I would hope that I could get in based upon my other merits, and that I have the opportunity to prove myself beyond the fact that I have this condition. If it doesn't happen, I will have to learn to accept it.

As far as how I came to this point in life, I guess you could call it an identity crisis. Ever since I was a child, I wanted to be in the military. All of the men in my family came from that background.... for me it just seemed to fit. My father was a Vietnam vet, and I didn't find out that he and my mother did not support my ambitions to join the service until I was 17, and graduating from high school. I needed their parental consent, and I think now that they wanted better for me, but I didn't have the Sat's to get into a good college, and they like a lot of middle class did not have the money.

It was a shock to me then, and created a lot of resentment in me towards them. I could have easily went in at 18, but as I still had this feeling that my parents did not approve of it, I couldn't bring myself to do it. So, After about 100 units at the local J.C., and a useless A.A. I joined the workaday world, as all of my friends fell into careers, marriages, mortgages etc. I felt left out.

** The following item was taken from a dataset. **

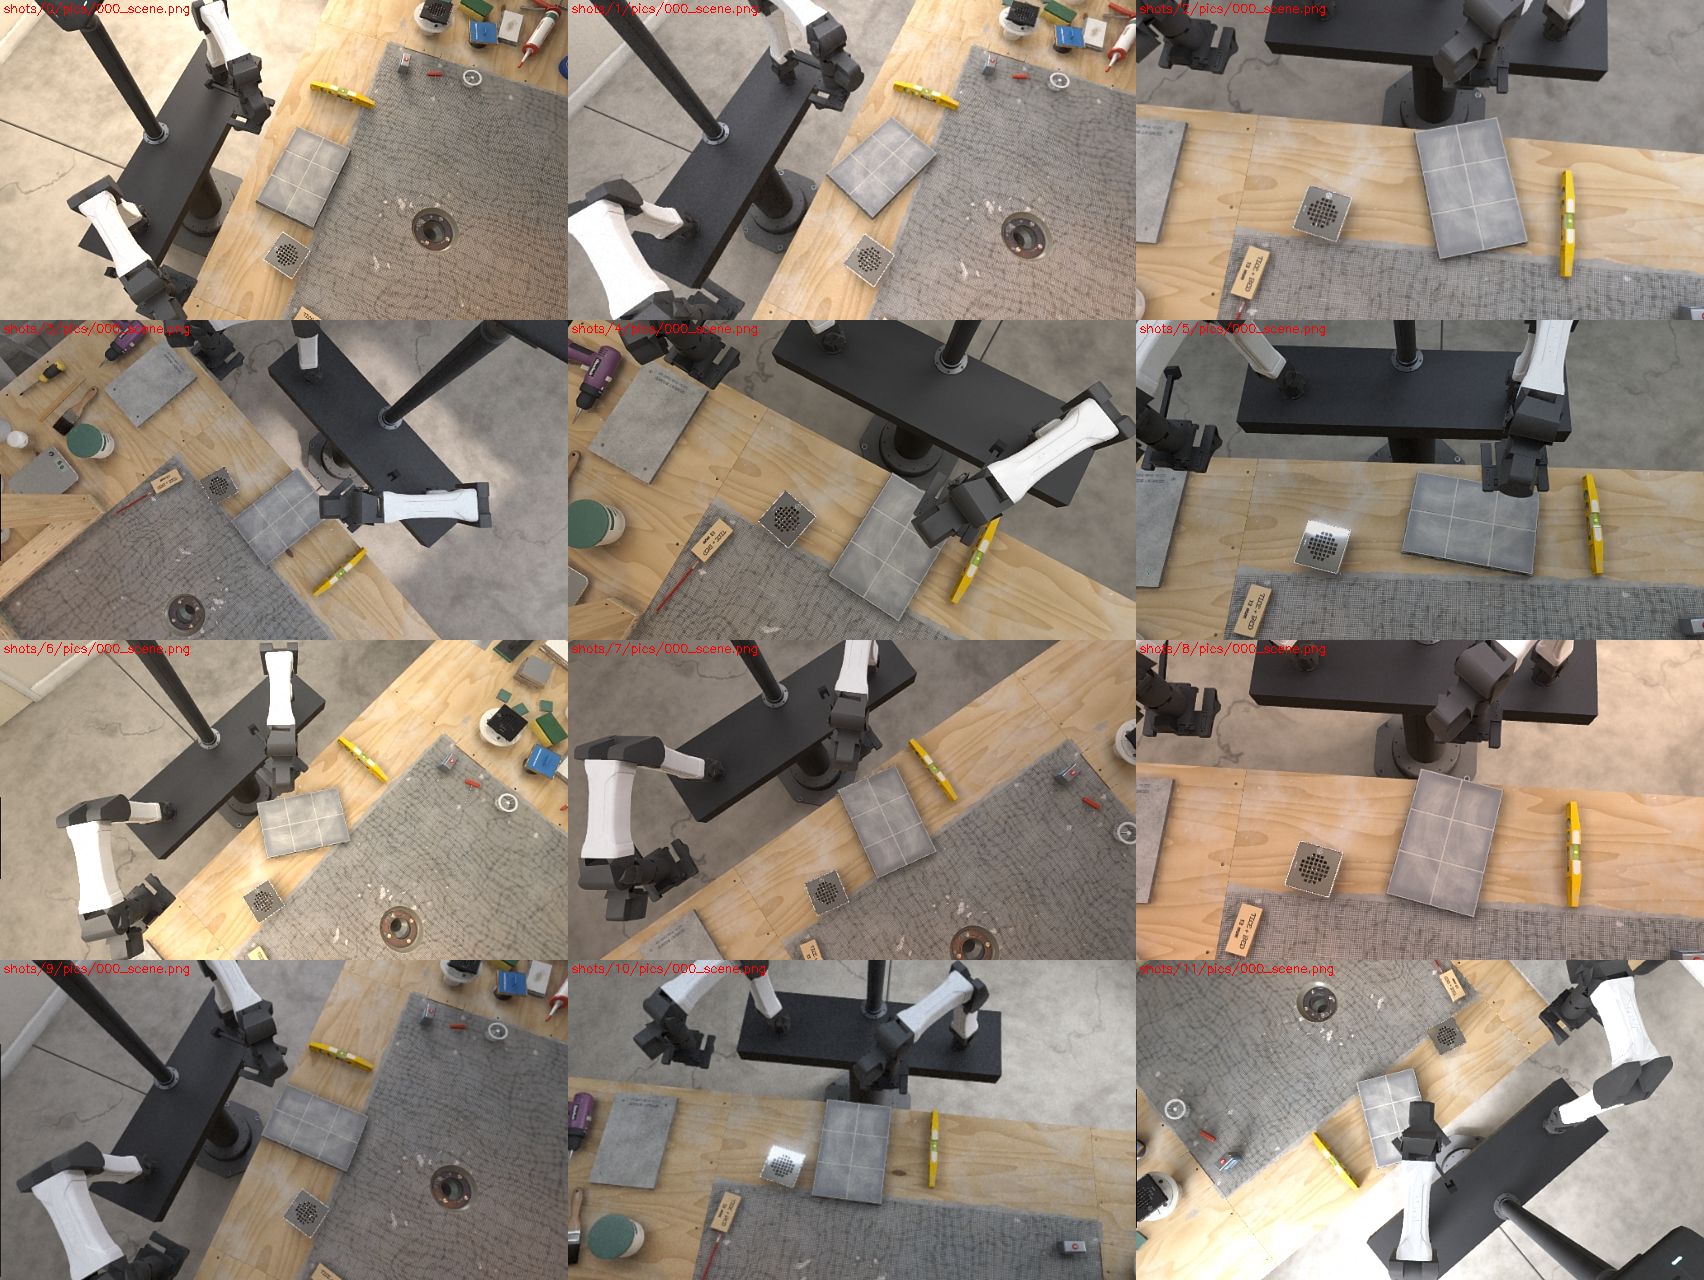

At the age of 25, I finally decided to pursue a life long dream of learning to fly. I made the committment to attend a technical school out of state. It was a huge struggle for me, I worked full time at night and went to school in the daytime. Not any different than many other folks, but as the school was very expensive, I was always running out of money, and that slowed my education greatly. So It took me seven years to make it through a three year program, and as my luck would have it, I graduated roughly a year after Sept 11, 2001. I had designs on becoming an airline pilot, but now the competition for jobs is much more intense, as the airlines struggle. People with my limited experience, are in a tough spot.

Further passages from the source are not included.